Caribbean Hurricane 2021
Catastrophe Modelling: Vulnerability and exposure estimation for 15 building construction classes in each of 20 Caribbean countries to support reinsurance modelling by Guy Carpenter
Italy Earthquake Vulnerability Model 2014
Risk Assessment: Earthquake vulnerability curves for Italian commercial and industrial building stock. Part of a study for the development of the GEVES Italy Earthquake Vulnerability Model (2.0) carried out for PartnerRe in 2014.
Tohoku Tsunami Japan 2011
Disaster recovery:
EEFIT recovery mission and case study of spatial planning issues.
EEPI Map 2013
Impact Database: Web-accessible geographical database of building damage photos to support earthquake risk studies (www.snapandmap.com).
EXPLORIS 2005-2007
Volcanic risk assessment: EU-funded research collaboration for development of eruption scenarios for three European volcanoes (Vesuvius, Tiede (Tenerife) and Soufriere (Guadeloupe) to assist planning for risk mitigation.
Who we are
Luca Leone
MA DipArch DipUDP
Luca Leone is an urbanist working in the field of sustainable development and management of the built environment. In the risk field, he has been responsible for product development and marketing of the Global Event Vulnerability Estimation System (GEVES), CAR’s flagship catastrophe modelling range for the reinsurance industry.
Robin Spence
MA MSc PhD FIStructE MICE
Robin Spence is a structural engineer and Emeritus Professor of Architectural Engineering in the Department of Architecture at the University of Cambridge. His principal research and consultancy interests are disaster risk assessment and disaster mitigation. He has directed numerous research and consultancy contracts and is the author of several books and more than 150 technical papers in these areas.
Stephen Platt
BA MSc PhD
Stephen Platt is a social scientist with experience in urban planning, housing, energy use and post-disaster reconstruction. He has been studying disaster management and recovery since 2006 and has conducted case studies in more than a dozen countries hit by natural disasters of earthquake, storm and flood.
Hannah Baker
BA MA PhD
Hannah Baker’s interests are in urban development and risk in the built environment. Her doctorate at the University of Cambridge Department of Engineering focused on demolition and adaptation of existing buildings on urban development projects, including case studies in the UK, The Netherlands and Australia. Hannah has worked on a range of projects at CAR, mainly with the Risk team.
Antonios Pomonis
DipCivEng MScEng
Structural engineer specializing in disaster risk management and modelling with more than 30 years of experience. Currently at the World Bank’s Urban, Disaster Risk Management, Resilience and Land Global Practice (GPURL)
Peter Baxter
MD MSc FRCP FFOM
Peter Baxter is an authority on the health effects of volcanic eruptions and other disasters. He is a retired Consultant Physician in Occupational and Environmental Health at the University of Cambridge and Cambridge University (Addenbrooke’s) hospital.
Giulio Zuccaro
MA MSc PhD FIStructE MICE
(Graduated as Architect in 1980, Member of Professional Association of Naples Architects since 1982)
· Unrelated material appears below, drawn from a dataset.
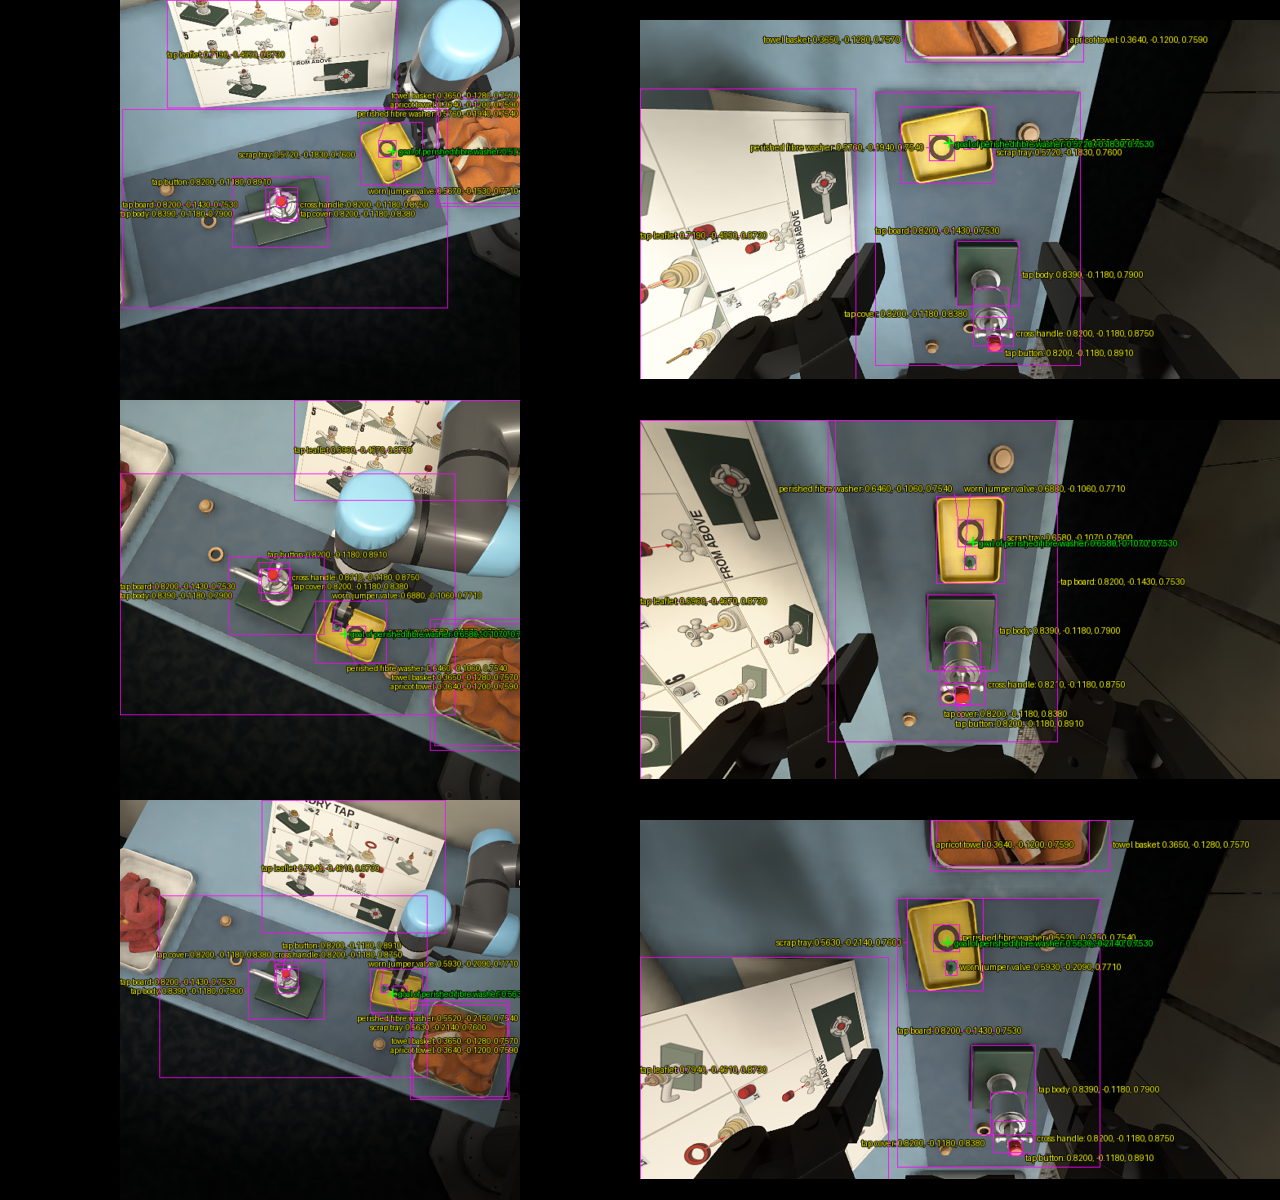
Architect and structural engineer with expertise in geohazard engineering and climate change adaptation, impact/risk modelling and evaluation and risk reduction techniques. He is a Full Professor at the University of Naples Federico II, and Science Lead at the Plinivs Study Centre, Centre of Competence of the Italian Department of Civil Protection.